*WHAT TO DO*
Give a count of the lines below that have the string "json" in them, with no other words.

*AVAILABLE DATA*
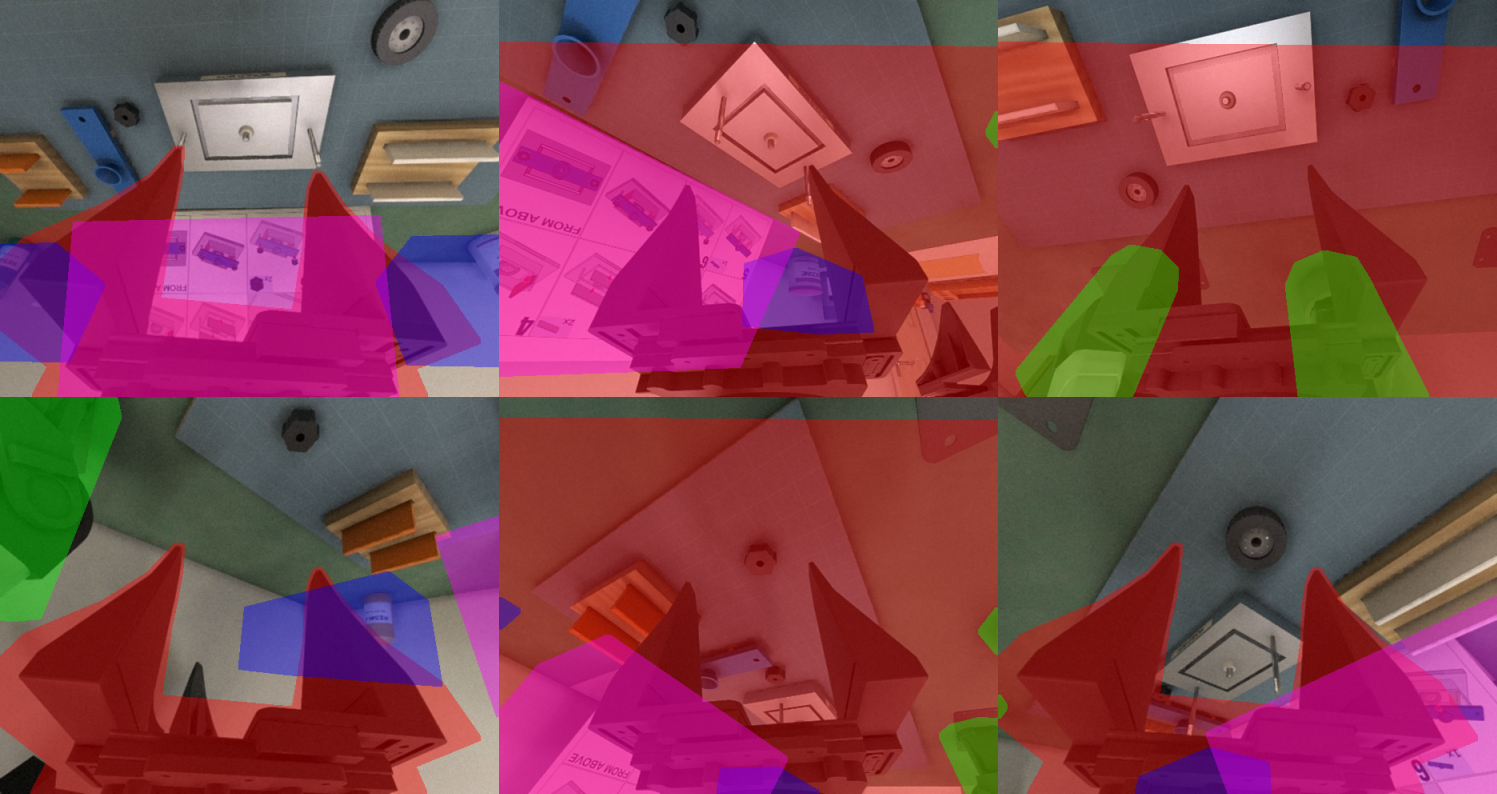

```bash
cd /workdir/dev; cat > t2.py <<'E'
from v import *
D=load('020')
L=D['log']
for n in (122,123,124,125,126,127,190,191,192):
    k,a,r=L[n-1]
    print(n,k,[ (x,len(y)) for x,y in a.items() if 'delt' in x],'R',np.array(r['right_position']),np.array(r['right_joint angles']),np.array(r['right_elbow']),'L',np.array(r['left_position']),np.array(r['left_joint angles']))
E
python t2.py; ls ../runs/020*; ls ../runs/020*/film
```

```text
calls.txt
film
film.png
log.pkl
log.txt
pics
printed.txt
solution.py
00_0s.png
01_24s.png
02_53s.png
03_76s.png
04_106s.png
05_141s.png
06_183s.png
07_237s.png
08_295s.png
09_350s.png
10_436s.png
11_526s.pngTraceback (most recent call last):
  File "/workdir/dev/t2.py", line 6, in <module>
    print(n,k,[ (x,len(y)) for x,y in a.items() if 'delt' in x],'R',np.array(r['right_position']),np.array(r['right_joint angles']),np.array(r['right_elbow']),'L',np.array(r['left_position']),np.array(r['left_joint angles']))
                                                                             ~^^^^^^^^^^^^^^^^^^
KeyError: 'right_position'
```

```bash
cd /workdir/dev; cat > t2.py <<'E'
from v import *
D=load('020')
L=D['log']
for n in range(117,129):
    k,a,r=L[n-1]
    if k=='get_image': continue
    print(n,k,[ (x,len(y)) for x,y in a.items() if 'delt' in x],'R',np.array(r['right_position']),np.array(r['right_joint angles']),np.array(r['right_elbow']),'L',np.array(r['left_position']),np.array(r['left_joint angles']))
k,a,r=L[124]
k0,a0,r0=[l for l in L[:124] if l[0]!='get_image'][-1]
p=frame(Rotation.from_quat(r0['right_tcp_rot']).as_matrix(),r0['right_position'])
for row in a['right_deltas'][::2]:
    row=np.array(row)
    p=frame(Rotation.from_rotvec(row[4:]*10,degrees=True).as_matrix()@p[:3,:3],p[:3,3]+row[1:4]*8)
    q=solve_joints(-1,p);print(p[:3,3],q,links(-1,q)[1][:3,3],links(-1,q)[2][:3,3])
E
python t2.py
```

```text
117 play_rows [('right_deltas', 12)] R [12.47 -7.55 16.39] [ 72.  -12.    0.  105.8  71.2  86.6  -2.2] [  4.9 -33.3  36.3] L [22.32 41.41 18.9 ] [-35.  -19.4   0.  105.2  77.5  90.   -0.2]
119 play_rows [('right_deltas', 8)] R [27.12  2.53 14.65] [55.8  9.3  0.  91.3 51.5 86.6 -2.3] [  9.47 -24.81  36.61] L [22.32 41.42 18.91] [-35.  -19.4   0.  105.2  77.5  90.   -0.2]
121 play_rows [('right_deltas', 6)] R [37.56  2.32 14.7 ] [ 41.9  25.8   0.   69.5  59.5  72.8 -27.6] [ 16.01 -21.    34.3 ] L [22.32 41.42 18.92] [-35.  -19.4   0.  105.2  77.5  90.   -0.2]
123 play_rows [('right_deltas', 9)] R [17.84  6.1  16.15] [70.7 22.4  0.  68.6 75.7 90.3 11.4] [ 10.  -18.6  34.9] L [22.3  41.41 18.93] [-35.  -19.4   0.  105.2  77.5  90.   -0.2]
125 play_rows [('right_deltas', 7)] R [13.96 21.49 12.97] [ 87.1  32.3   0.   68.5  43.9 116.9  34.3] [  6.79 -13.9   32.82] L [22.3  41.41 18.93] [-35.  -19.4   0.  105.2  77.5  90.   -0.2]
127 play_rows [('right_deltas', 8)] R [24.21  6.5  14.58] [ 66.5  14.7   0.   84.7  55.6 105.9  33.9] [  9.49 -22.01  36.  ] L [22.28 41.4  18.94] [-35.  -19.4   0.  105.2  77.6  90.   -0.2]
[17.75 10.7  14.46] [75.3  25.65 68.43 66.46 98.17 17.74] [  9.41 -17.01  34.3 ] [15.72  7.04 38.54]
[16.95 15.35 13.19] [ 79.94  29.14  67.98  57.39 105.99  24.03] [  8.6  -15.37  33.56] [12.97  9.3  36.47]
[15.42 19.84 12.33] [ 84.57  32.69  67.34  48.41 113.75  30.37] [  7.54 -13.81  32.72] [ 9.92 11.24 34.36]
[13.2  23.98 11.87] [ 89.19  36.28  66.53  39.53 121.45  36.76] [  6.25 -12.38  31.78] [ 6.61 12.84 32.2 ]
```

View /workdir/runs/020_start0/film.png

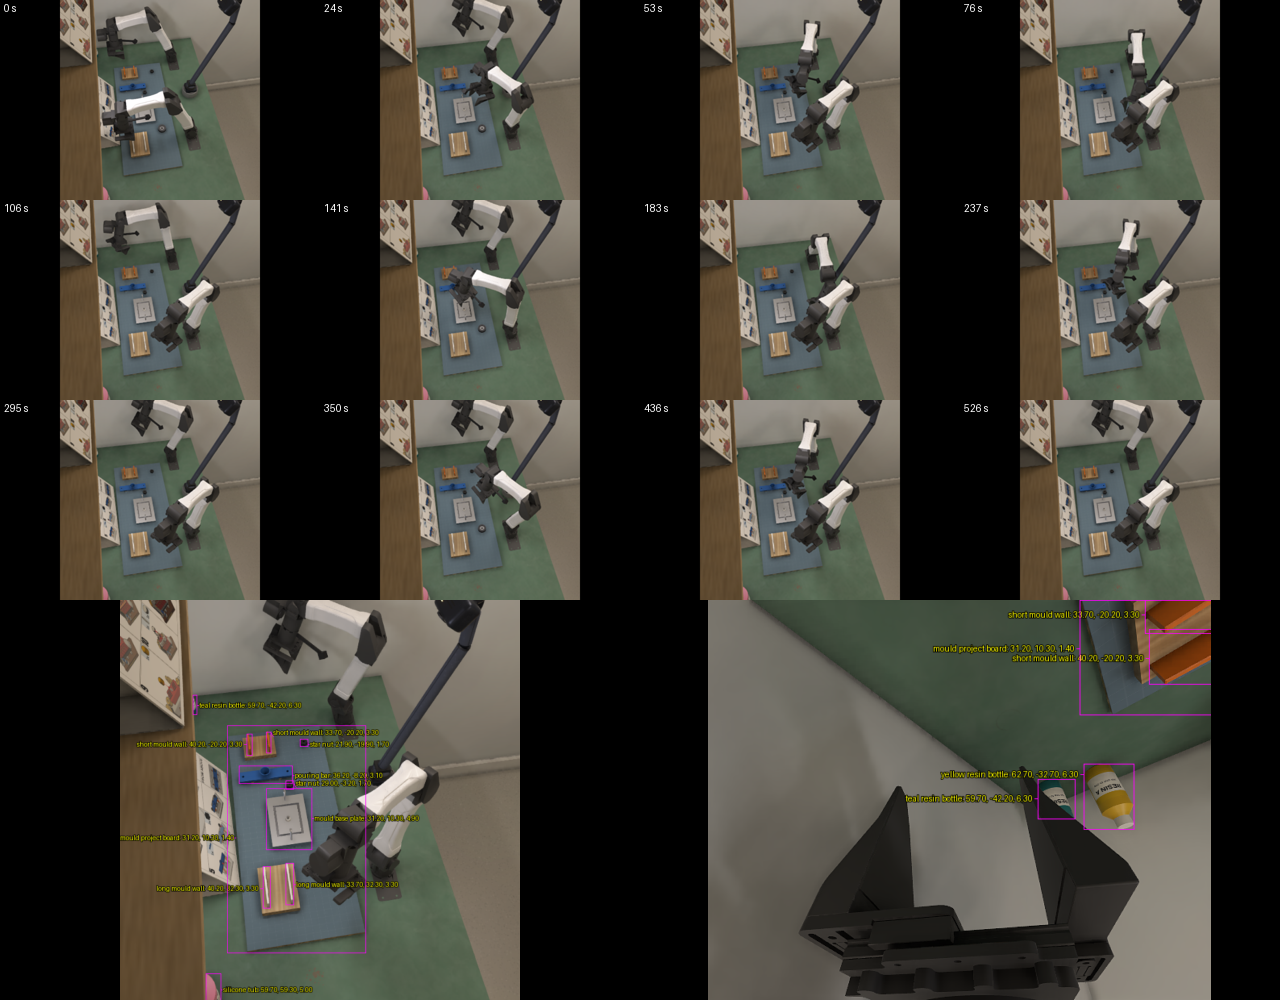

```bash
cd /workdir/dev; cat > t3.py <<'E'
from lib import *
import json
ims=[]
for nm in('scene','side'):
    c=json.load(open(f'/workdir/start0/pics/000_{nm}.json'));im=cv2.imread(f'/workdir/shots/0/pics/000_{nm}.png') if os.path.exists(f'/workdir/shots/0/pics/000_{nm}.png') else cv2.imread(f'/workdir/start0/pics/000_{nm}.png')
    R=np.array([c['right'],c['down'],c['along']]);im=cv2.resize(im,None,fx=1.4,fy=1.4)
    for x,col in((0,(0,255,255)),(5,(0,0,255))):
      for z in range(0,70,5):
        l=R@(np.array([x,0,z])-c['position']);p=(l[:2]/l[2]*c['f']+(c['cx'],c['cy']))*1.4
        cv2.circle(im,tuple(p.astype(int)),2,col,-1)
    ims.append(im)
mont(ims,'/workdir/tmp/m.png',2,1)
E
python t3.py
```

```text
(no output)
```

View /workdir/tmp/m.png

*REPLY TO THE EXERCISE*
2